March 20, 2014
The decision for keepers at the Smithsonian’s National Zoo to hand-raise a female sloth bear cub instead of leaving her with her mother Khali likely saved her life. She is now very active and growing as the result of the round-the-clock care she has received for the past two-and-a-half months.
The cub was one of three cubs born to Khali December 29, 2013, and she is the only cub that survived longer than seven days. Khali ingested the first cub about 20 minutes after she gave birth December 29. It is not uncommon for carnivores, including sloth bears, to ingest stillborn cubs, or even live cubs if they or the mother are compromised in some way. Khali, an experienced mom, appeared attentive to her two remaining cubs, and keepers monitored her closely via closed-circuit cams before, during and after the births. However, she ingested a second cub seven days later and spent several hours away from her remaining cub in the early morning hours of January 6, which is not normal for a sloth bear with a newborn cub.
“Our team is always prepared to intervene and hand-rear a cub if it appears that a cub is not thriving,” said Tony Barthel, curator of Asia Trail. “We already had developed a plan for hand-rearing before Khali gave birth, and our ability to act quickly was critical.”

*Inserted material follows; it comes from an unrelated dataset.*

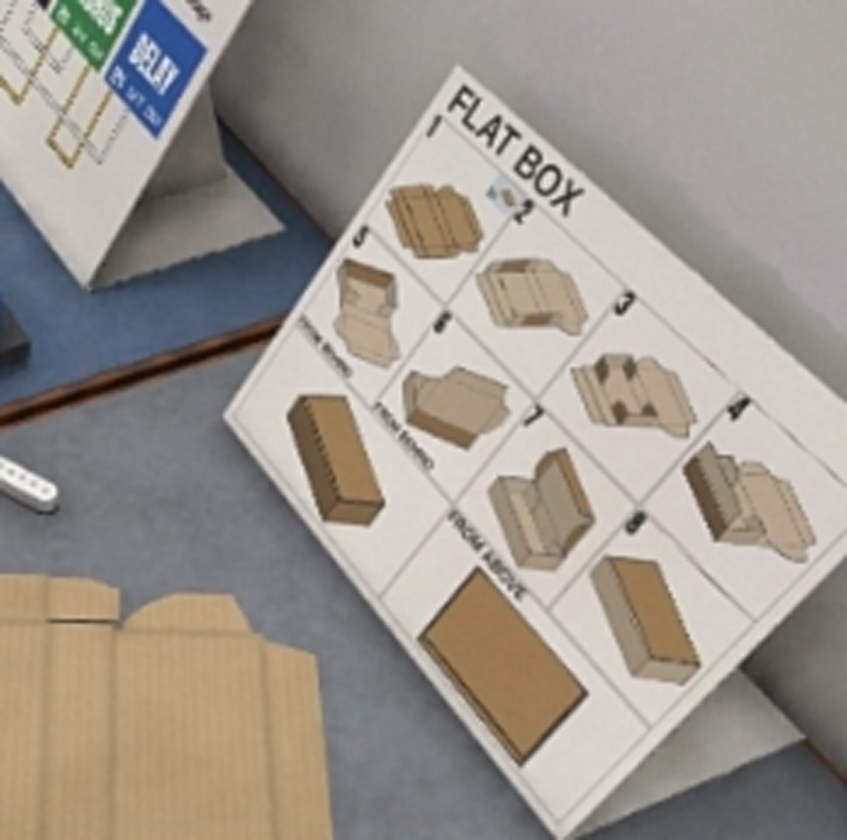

At that point, keepers decided the only way the remaining cub would likely survive was to retrieve her from Khali’s den. Keepers rushed the cub to the veterinary hospital around 7:30 a.m. Veterinarians examined her and determined that she was hypothermic and weak. Khali had not been cradling her, which would have regulated the cub’s temperature and kept her warm. Veterinarians treated her with antibiotics, vitamins and fluid therapy. They also placed her in an incubator to help stabilize her body temperature. By 9 a.m. she was nursing from a bottle. For the next several days she was bottle-fed eight times each day. The cub was healthy enough to leave the veterinary hospital January 9 and was returned to the sloth bear habitat, but keepers could not return her to her mother.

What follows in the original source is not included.